Don’t cut off the leaves, and cut small slits up to near the very top. Try to make all the slits an equal distance from another, and when you’re done cutting, just spread them apart gently.

If you can manage it, they look really nice drizzled with chocolate. But they’re great just left alone too.

And before I went too crazy with the chocolate, I lined the counter with wax paper.

That way I had a big, flat surface to rest the strawberries and candies on while they cooled and hardened. Also it was really easy to clean.

Then I melted my chocolate on the stove, over low heat, stirring constantly. There are other methods, like double boiling, or microwaving, but I find this one to be the most convenient for me.

One thing you need to watch out for is wet fruit. I didn’t and so my chocolate seized up and got really ugly and hard to work with. The first few strawberries were perfect, but after 3 or so, I had to turn to other methods. You can avoid this by having a paper towel handy to dry off the fruit before dipping it.

There are lots of creative things you can do with chocolate. I can’t believe nobody’s thought of dipped marshmallows before.

I also dipped some peppermints and cinnamon imperials. One thing that’s super tasty but that I didn’t have on hand is Oreos.
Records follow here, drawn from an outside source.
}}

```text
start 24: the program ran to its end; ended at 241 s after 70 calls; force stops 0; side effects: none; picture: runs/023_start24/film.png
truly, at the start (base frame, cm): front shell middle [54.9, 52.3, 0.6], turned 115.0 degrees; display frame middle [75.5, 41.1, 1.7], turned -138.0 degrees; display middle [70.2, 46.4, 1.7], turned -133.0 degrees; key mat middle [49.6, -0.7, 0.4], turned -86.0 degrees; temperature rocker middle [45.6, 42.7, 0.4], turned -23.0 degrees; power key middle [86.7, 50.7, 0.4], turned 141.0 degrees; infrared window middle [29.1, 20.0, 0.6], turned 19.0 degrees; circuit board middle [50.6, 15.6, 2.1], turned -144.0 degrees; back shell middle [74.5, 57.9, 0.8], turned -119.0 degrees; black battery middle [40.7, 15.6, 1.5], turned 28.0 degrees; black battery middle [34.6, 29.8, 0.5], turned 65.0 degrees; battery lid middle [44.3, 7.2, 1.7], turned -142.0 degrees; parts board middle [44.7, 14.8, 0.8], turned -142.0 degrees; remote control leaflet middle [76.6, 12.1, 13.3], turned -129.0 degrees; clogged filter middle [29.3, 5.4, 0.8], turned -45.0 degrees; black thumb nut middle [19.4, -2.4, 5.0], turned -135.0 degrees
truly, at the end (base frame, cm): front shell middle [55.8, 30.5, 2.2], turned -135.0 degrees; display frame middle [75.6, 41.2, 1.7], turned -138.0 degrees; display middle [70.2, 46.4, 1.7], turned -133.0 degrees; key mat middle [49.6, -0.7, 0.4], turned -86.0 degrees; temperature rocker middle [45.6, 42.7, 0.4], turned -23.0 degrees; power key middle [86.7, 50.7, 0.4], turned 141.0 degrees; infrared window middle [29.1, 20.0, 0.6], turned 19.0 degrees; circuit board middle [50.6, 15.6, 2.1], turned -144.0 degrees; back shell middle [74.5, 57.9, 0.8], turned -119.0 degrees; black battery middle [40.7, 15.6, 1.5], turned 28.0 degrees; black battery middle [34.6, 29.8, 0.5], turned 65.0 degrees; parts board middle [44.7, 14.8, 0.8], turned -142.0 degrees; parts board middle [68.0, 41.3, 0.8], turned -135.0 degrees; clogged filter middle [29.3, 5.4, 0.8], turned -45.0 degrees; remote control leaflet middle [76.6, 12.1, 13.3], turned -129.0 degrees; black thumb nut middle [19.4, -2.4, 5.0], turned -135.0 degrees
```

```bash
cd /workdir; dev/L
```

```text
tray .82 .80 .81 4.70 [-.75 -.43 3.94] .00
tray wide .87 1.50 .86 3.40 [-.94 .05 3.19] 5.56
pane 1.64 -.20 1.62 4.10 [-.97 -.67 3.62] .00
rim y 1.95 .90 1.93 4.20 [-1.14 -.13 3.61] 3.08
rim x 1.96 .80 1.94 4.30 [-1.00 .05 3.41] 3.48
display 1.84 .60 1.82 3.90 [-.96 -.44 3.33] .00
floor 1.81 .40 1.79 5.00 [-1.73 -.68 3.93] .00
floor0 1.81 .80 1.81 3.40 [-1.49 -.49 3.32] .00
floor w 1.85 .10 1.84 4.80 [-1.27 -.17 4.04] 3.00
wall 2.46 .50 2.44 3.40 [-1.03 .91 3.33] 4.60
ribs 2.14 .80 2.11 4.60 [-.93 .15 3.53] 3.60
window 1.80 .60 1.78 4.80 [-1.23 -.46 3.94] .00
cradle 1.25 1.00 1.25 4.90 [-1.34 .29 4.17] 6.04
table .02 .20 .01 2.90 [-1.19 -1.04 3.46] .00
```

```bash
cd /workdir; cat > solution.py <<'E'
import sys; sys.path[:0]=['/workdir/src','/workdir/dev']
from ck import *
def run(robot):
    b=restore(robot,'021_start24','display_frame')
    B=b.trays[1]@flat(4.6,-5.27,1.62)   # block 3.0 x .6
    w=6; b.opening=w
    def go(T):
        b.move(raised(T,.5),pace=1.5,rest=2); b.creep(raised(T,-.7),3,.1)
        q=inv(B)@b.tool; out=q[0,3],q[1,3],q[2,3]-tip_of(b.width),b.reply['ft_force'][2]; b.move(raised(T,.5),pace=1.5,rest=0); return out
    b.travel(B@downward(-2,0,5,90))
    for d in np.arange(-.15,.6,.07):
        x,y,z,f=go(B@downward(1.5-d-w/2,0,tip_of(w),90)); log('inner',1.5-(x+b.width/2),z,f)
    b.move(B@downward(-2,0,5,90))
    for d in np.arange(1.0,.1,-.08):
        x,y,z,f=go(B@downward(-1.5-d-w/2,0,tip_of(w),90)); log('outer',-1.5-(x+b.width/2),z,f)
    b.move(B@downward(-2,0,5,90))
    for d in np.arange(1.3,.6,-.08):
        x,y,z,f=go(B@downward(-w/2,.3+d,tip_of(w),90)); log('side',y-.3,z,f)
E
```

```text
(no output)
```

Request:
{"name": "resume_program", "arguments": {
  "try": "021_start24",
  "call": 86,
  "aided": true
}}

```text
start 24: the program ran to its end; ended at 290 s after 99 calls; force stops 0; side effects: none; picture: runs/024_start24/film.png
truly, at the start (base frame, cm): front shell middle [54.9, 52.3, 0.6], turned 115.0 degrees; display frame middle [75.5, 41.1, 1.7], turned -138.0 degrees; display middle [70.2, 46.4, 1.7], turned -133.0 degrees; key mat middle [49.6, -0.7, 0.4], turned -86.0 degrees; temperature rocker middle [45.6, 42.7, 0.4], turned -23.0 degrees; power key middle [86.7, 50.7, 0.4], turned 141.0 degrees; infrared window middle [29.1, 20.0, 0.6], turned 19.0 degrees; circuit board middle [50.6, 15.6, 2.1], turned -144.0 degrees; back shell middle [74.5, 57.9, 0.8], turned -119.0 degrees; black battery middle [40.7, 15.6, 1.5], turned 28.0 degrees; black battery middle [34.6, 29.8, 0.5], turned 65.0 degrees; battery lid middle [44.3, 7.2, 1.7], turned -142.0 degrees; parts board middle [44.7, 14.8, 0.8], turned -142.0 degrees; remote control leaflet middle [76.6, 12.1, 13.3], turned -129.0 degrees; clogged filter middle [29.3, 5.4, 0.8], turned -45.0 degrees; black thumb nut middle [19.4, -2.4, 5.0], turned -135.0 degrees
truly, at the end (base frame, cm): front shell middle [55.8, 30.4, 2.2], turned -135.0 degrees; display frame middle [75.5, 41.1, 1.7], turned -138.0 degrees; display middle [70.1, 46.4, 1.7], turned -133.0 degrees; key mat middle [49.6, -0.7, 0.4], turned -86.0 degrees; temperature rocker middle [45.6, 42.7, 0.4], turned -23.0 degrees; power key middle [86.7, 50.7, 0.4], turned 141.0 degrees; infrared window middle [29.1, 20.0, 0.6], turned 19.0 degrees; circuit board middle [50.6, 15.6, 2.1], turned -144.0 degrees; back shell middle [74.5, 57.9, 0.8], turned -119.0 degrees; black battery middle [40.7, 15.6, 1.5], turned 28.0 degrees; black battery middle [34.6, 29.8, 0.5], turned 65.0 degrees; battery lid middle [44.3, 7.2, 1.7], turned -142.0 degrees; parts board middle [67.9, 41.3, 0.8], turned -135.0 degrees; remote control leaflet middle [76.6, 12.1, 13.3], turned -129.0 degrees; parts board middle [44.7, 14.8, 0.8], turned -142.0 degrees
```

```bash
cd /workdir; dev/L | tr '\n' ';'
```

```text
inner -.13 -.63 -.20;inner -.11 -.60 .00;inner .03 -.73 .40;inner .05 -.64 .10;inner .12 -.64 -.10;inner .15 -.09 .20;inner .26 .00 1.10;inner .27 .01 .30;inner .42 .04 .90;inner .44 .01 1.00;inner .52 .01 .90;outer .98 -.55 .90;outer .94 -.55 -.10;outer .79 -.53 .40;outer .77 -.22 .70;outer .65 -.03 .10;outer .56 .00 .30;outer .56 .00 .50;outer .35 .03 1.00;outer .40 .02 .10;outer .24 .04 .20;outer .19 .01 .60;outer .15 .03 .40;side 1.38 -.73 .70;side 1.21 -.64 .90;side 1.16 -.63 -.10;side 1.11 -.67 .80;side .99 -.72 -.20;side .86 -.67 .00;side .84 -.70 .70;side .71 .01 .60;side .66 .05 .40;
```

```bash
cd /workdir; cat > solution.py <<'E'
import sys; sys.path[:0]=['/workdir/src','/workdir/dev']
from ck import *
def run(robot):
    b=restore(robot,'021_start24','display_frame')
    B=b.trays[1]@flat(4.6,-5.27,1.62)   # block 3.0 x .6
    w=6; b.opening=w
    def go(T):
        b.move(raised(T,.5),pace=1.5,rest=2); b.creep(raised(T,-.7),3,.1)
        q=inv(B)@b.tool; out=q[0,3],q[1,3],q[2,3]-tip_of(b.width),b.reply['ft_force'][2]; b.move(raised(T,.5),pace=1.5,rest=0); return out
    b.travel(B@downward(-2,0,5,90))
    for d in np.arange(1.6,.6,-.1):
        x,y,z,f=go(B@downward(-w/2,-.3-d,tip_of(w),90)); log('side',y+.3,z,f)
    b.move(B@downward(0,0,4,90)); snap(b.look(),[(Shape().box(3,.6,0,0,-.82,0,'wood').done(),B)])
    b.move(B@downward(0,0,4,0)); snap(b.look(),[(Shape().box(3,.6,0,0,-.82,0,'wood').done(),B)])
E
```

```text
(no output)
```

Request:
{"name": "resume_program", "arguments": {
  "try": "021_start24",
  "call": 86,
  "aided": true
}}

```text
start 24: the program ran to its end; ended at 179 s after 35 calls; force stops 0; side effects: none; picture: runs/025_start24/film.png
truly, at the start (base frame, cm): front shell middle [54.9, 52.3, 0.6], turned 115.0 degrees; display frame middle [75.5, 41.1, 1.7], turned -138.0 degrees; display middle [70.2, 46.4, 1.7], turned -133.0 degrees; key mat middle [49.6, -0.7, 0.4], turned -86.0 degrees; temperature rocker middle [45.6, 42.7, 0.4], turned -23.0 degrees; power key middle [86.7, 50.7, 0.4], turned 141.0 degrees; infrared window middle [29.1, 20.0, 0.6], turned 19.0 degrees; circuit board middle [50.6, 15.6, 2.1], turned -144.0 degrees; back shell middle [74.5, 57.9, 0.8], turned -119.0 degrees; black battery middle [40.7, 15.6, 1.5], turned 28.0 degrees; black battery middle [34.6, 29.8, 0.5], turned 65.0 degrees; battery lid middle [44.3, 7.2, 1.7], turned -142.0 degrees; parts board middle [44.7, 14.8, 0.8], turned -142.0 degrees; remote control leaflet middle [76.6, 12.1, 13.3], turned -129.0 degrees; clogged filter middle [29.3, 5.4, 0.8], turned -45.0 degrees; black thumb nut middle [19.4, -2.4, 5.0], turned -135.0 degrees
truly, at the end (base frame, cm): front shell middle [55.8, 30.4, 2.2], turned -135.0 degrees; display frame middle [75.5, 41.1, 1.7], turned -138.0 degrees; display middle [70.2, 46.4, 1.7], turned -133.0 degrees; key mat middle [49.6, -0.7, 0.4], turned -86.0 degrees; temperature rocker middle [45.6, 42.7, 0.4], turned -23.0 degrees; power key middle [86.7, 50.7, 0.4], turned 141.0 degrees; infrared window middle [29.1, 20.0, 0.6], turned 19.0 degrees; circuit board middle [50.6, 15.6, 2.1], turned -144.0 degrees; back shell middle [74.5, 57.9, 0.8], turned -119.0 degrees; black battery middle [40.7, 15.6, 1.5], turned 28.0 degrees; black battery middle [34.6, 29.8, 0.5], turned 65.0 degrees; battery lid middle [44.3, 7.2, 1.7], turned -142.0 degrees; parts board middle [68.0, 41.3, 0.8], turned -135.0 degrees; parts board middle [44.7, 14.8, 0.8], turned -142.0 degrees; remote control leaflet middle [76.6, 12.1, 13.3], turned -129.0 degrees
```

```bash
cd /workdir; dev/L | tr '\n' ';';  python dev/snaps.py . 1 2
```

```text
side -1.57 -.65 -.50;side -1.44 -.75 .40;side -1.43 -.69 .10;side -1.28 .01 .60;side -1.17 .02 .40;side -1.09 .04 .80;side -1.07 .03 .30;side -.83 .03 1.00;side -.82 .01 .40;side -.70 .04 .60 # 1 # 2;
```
Dipped Oreos are incredible.

You can also try to incorporate the candy onto the strawberries.

All the things I’m playing with, including the chocolate, is stuff I had in the pantry from when I made Hot chocolate a little while back. Don’t feel like you have to go out and buy a bunch of stuff to make neat little desserts, chances are you’ll have something you can work with right in your pantry.

Once my chocolate seized up, I reheated it with a tablespoon of butter–I don’t know if that’s the right thing to do, but it made it more malleable. After that, we couldn’t get it to stick to the berries, so we started making shapes.

Here’s a cinnamon imperial chocolate:

And some hearts

This is something you can really have fun with. I literally made this with my boyfriend, standing in the kitchen, getting our fingers all chocolaty, and it was nice. Also, later when it cooled (and before it cooled) it was really tasty.

Ganache Truffles

Candy is pretty much a must on this holy of holy days, so here’s something fun to try out. I’ve also got a couple previous candy recipes that could be customized for Valentines Day–heart shaped toffee, candy roses, and some yummy hot chocolate–especially since this year’s V Day seems like it will be a cold one.

And presents always mean more when you make them yourself, so have fun with it!

For this, all you need is:
Chocolate (2 parts)
Heavy whipping cream (1 part)
Sweetened coco powder

I was taught to make this by a candy snob, so he insisted we use the expensive chocolate.

We used a mix of bittersweet chocolate and semisweet, but you can play around with this if you have more of a sweet tooth.

First you need to start off by chopping it up finely so that it melts nicely.

And set it aside. It would work best for later if you have it in a big, freezer-safe container. (You have to let it cool later, so the more spread out it is, the faster it cools–we used a 2 quart sauce pan and it took 3 hours.)

In a sauce pan, heat your cream until it boils. When it’s there, pour it into the chocolate and stir until it’s all melted and smooth.

Now it’s time to cool it. Like I mentioned earlier, the container for the chocolate matters. The thinner the layer of chocolate you have the better. For what we made–two bars of chocolate, I think a standard 9 x 13 baking pan would do the trick. The more spread out the chocolate is, the faster it will cool.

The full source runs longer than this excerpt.